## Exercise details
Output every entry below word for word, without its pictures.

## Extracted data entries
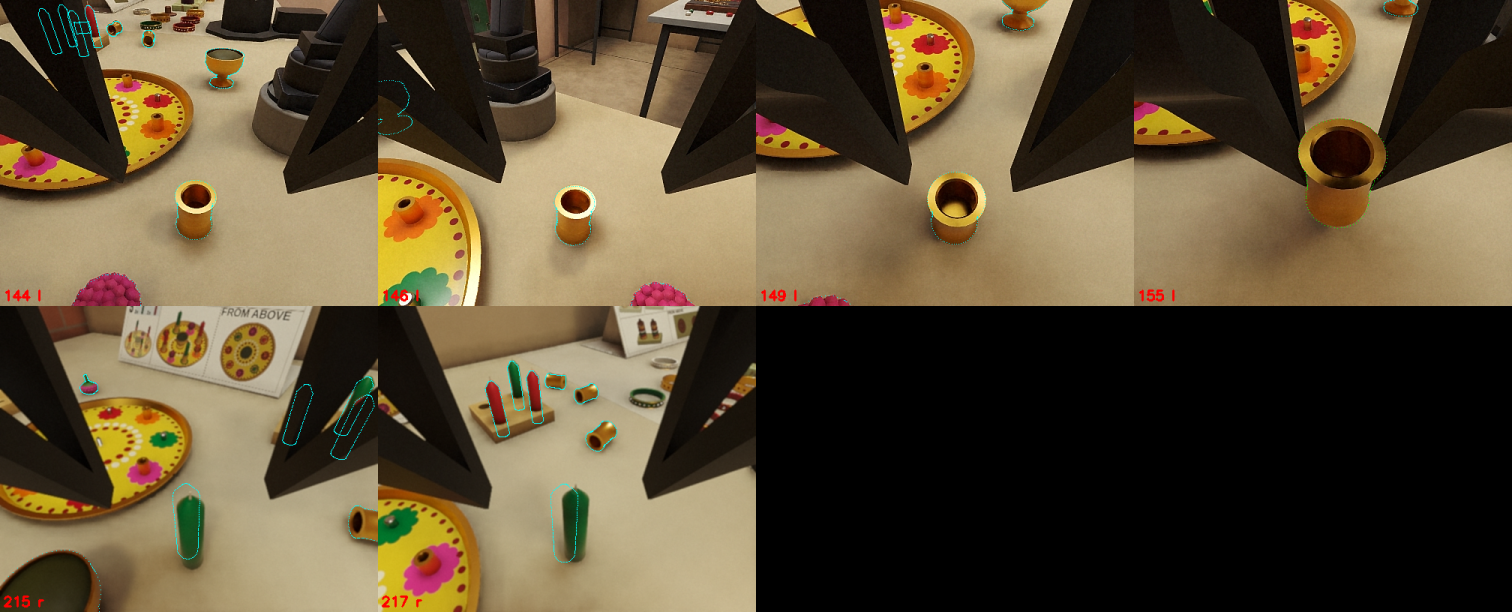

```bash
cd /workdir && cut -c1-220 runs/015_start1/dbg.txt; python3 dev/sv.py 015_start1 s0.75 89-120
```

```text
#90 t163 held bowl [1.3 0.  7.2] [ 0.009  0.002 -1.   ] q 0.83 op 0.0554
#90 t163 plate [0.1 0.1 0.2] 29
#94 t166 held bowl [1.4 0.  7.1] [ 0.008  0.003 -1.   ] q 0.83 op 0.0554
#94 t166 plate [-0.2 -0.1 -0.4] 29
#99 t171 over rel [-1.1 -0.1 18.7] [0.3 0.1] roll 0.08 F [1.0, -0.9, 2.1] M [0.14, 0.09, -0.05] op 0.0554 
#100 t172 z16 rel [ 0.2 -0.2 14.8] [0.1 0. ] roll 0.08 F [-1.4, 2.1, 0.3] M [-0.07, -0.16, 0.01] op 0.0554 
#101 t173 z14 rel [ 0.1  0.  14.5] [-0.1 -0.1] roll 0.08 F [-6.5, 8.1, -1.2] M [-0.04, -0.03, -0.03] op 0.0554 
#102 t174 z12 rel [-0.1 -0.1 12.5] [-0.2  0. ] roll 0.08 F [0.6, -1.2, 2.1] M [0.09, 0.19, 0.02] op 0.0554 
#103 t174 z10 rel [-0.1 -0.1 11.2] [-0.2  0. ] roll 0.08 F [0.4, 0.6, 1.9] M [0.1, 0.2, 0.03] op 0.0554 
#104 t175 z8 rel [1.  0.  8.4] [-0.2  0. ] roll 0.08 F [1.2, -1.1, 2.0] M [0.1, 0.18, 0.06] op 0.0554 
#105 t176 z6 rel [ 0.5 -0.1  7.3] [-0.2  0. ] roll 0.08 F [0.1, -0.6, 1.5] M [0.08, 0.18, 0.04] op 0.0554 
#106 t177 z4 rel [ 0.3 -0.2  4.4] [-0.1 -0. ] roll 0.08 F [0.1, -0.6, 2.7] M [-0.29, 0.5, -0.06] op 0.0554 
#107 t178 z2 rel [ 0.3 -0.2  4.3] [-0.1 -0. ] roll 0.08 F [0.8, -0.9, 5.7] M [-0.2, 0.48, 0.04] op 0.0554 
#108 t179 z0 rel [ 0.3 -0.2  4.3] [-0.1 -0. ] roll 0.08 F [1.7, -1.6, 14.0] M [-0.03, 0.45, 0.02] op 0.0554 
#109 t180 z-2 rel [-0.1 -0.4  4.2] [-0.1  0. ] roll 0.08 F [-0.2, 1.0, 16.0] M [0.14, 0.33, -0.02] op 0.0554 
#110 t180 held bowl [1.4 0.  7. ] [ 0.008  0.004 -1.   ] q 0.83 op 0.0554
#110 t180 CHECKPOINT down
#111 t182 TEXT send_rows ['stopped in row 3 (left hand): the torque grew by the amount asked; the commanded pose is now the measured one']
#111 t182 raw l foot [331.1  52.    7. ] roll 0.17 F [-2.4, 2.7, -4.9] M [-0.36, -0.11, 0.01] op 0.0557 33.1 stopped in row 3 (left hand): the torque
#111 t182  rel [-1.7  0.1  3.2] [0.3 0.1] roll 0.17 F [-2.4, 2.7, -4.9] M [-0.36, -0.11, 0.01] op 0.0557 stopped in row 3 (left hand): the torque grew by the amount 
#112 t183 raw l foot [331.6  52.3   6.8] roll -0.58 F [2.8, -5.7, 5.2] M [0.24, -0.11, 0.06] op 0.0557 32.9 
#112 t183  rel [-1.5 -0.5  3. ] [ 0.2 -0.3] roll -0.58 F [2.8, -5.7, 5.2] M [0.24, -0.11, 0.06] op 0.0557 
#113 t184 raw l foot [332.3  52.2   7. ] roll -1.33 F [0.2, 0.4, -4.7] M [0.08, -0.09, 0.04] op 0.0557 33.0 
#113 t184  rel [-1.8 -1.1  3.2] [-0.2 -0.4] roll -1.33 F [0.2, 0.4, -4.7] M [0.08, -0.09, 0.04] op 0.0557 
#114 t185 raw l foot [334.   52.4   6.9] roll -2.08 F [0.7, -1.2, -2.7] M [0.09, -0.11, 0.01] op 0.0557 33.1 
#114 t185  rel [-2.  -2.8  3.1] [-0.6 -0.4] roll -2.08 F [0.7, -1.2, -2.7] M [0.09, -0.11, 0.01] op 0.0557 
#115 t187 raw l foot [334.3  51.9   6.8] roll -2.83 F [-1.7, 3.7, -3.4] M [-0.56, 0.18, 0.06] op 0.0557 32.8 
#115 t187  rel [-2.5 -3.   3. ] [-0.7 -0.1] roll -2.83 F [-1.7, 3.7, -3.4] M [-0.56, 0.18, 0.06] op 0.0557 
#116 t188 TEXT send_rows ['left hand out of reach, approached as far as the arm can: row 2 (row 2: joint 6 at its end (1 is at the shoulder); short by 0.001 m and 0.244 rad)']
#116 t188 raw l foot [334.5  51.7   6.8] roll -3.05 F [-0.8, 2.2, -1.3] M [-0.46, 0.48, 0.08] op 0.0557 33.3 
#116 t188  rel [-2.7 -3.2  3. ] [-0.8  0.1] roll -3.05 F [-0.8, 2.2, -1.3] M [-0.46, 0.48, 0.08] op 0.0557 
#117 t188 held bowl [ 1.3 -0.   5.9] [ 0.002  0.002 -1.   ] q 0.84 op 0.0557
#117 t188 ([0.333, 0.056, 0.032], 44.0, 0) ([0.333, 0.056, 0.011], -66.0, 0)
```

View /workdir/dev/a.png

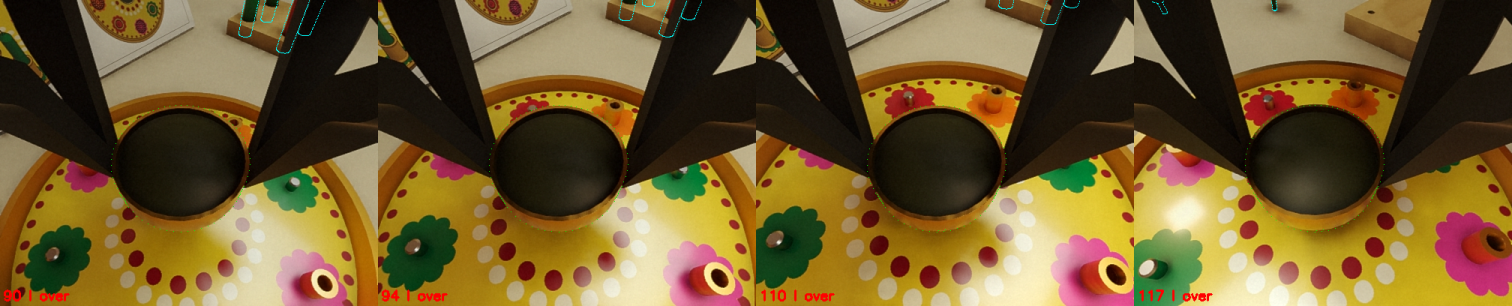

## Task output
```bash
cd /workdir && cut -c1-220 runs/015_start1/dbg.txt; python3 dev/sv.py 015_start1 s0.75 89-120
```

```text
#90 t163 held bowl [1.3 0.  7.2] [ 0.009  0.002 -1.   ] q 0.83 op 0.0554
#90 t163 plate [0.1 0.1 0.2] 29
#94 t166 held bowl [1.4 0.  7.1] [ 0.008  0.003 -1.   ] q 0.83 op 0.0554
#94 t166 plate [-0.2 -0.1 -0.4] 29
#99 t171 over rel [-1.1 -0.1 18.7] [0.3 0.1] roll 0.08 F [1.0, -0.9, 2.1] M [0.14, 0.09, -0.05] op 0.0554 
#100 t172 z16 rel [ 0.2 -0.2 14.8] [0.1 0. ] roll 0.08 F [-1.4, 2.1, 0.3] M [-0.07, -0.16, 0.01] op 0.0554 
#101 t173 z14 rel [ 0.1  0.  14.5] [-0.1 -0.1] roll 0.08 F [-6.5, 8.1, -1.2] M [-0.04, -0.03, -0.03] op 0.0554 
#102 t174 z12 rel [-0.1 -0.1 12.5] [-0.2  0. ] roll 0.08 F [0.6, -1.2, 2.1] M [0.09, 0.19, 0.02] op 0.0554 
#103 t174 z10 rel [-0.1 -0.1 11.2] [-0.2  0. ] roll 0.08 F [0.4, 0.6, 1.9] M [0.1, 0.2, 0.03] op 0.0554 
#104 t175 z8 rel [1.  0.  8.4] [-0.2  0. ] roll 0.08 F [1.2, -1.1, 2.0] M [0.1, 0.18, 0.06] op 0.0554 
#105 t176 z6 rel [ 0.5 -0.1  7.3] [-0.2  0. ] roll 0.08 F [0.1, -0.6, 1.5] M [0.08, 0.18, 0.04] op 0.0554 
#106 t177 z4 rel [ 0.3 -0.2  4.4] [-0.1 -0. ] roll 0.08 F [0.1, -0.6, 2.7] M [-0.29, 0.5, -0.06] op 0.0554 
#107 t178 z2 rel [ 0.3 -0.2  4.3] [-0.1 -0. ] roll 0.08 F [0.8, -0.9, 5.7] M [-0.2, 0.48, 0.04] op 0.0554 
#108 t179 z0 rel [ 0.3 -0.2  4.3] [-0.1 -0. ] roll 0.08 F [1.7, -1.6, 14.0] M [-0.03, 0.45, 0.02] op 0.0554 
#109 t180 z-2 rel [-0.1 -0.4  4.2] [-0.1  0. ] roll 0.08 F [-0.2, 1.0, 16.0] M [0.14, 0.33, -0.02] op 0.0554 
#110 t180 held bowl [1.4 0.  7. ] [ 0.008  0.004 -1.   ] q 0.83 op 0.0554
#110 t180 CHECKPOINT down
#111 t182 TEXT send_rows ['stopped in row 3 (left hand): the torque grew by the amount asked; the commanded pose is now the measured one']
#111 t182 raw l foot [331.1  52.    7. ] roll 0.17 F [-2.4, 2.7, -4.9] M [-0.36, -0.11, 0.01] op 0.0557 33.1 stopped in row 3 (left hand): the torque
#111 t182  rel [-1.7  0.1  3.2] [0.3 0.1] roll 0.17 F [-2.4, 2.7, -4.9] M [-0.36, -0.11, 0.01] op 0.0557 stopped in row 3 (left hand): the torque grew by the amount 
#112 t183 raw l foot [331.6  52.3   6.8] roll -0.58 F [2.8, -5.7, 5.2] M [0.24, -0.11, 0.06] op 0.0557 32.9 
#112 t183  rel [-1.5 -0.5  3. ] [ 0.2 -0.3] roll -0.58 F [2.8, -5.7, 5.2] M [0.24, -0.11, 0.06] op 0.0557 
#113 t184 raw l foot [332.3  52.2   7. ] roll -1.33 F [0.2, 0.4, -4.7] M [0.08, -0.09, 0.04] op 0.0557 33.0 
#113 t184  rel [-1.8 -1.1  3.2] [-0.2 -0.4] roll -1.33 F [0.2, 0.4, -4.7] M [0.08, -0.09, 0.04] op 0.0557 
#114 t185 raw l foot [334.   52.4   6.9] roll -2.08 F [0.7, -1.2, -2.7] M [0.09, -0.11, 0.01] op 0.0557 33.1 
#114 t185  rel [-2.  -2.8  3.1] [-0.6 -0.4] roll -2.08 F [0.7, -1.2, -2.7] M [0.09, -0.11, 0.01] op 0.0557 
#115 t187 raw l foot [334.3  51.9   6.8] roll -2.83 F [-1.7, 3.7, -3.4] M [-0.56, 0.18, 0.06] op 0.0557 32.8 
#115 t187  rel [-2.5 -3.   3. ] [-0.7 -0.1] roll -2.83 F [-1.7, 3.7, -3.4] M [-0.56, 0.18, 0.06] op 0.0557 
#116 t188 TEXT send_rows ['left hand out of reach, approached as far as the arm can: row 2 (row 2: joint 6 at its end (1 is at the shoulder); short by 0.001 m and 0.244 rad)']
#116 t188 raw l foot [334.5  51.7   6.8] roll -3.05 F [-0.8, 2.2, -1.3] M [-0.46, 0.48, 0.08] op 0.0557 33.3 
#116 t188  rel [-2.7 -3.2  3. ] [-0.8  0.1] roll -3.05 F [-0.8, 2.2, -1.3] M [-0.46, 0.48, 0.08] op 0.0557 
#117 t188 held bowl [ 1.3 -0.   5.9] [ 0.002  0.002 -1.   ] q 0.84 op 0.0557
#117 t188 ([0.333, 0.056, 0.032], 44.0, 0) ([0.333, 0.056, 0.011], -66.0, 0)
```

View /workdir/dev/a.png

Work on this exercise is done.